Open http://test_ransonware.onion.link and follow the instruction for the payment
Following the cyber-criminals' instructions eventually leads to their demands – namely, they demand that the user pay 0.5-1.5 Bitcoin (currently, 1 Bitcoin is equivalent to approximately $660) in order to get their data back.
How Does HolyCrypt Ransomware Infect a Device?
HolyCrypt Ransomware uses variable vectors of infection – anything from corrupted links and drive-by downloads to Trojans. However, as with most other ransomware threats out there, the most common vector of infection seems to be the 'spam e-mail attachment' method . Usually, the user receives a suspicious e-mail with a file attached whose name reads something along the lines of 'ReportXYZ.pdf.exe.', where infection occurs if the user is careless enough to download a suspicious file.
How to Prevent HolyCrypt Ransomware Attacks?
Usually, not opening suspicious correspondence reduces the risk of HolyCrypt Ransomware infection dramatically. Keeping an up-to-date version of a legitimate anti-malware program makes the infection even less likely.
What to Do in Case of a HolyCrypt Ransomware Attack?
IT security specialists recommend that once a HolyCrypt Ransomware infection becomes apparent, users should adhere to the following guidelines:
- Do not pay the criminals – although the ransom note is threatening and losing data might be devastating, complying with the cyber-criminals' demands is ill advised and not guaranteed to produce the desired outcome.
- Clean your device – rooting out a HolyCrypt Ransomware infection can be done easily with legitimate malware removal tools.
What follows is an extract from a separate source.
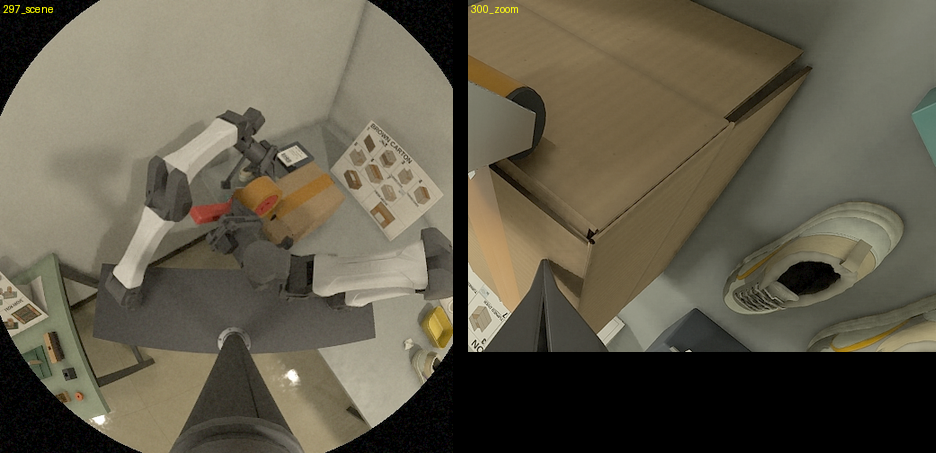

Alternatively, it can be done manually in safe mode, but doing so is guaranteed to require a lot of time and effort, not to mention, high levels of IT proficiency, and may not always work due to the fact that HolyCrypt Ransomware tends to dump copies of itself all over the infected device's hard drive. Restore data via Shadow Volume Copies – unlike some of the more vicious and thorough examples of ransomware, HolyCrypt ransomware does not attack Shadow Volume Copies, which means that an IT specialist may be capable of recovering some of the files that were stored on the device. Unfortunately, success is not always guaranteed.
- Retain the encrypted data –there is no reliable way to decrypt files encrypted with HolyCrypt Ransomware. However, that doesn't necessarily mean that one won't be devised by IT specialists in the future. It is advisable that irreplaceable data that has been encrypted should be saved and preserved, rather than deleted. Since HolyCrypt Ransomware augments, but otherwise keeps the names of the files pretty much intact, users can pick and choose what to preserve in the hope that a decryption tool will be made at some point in the future.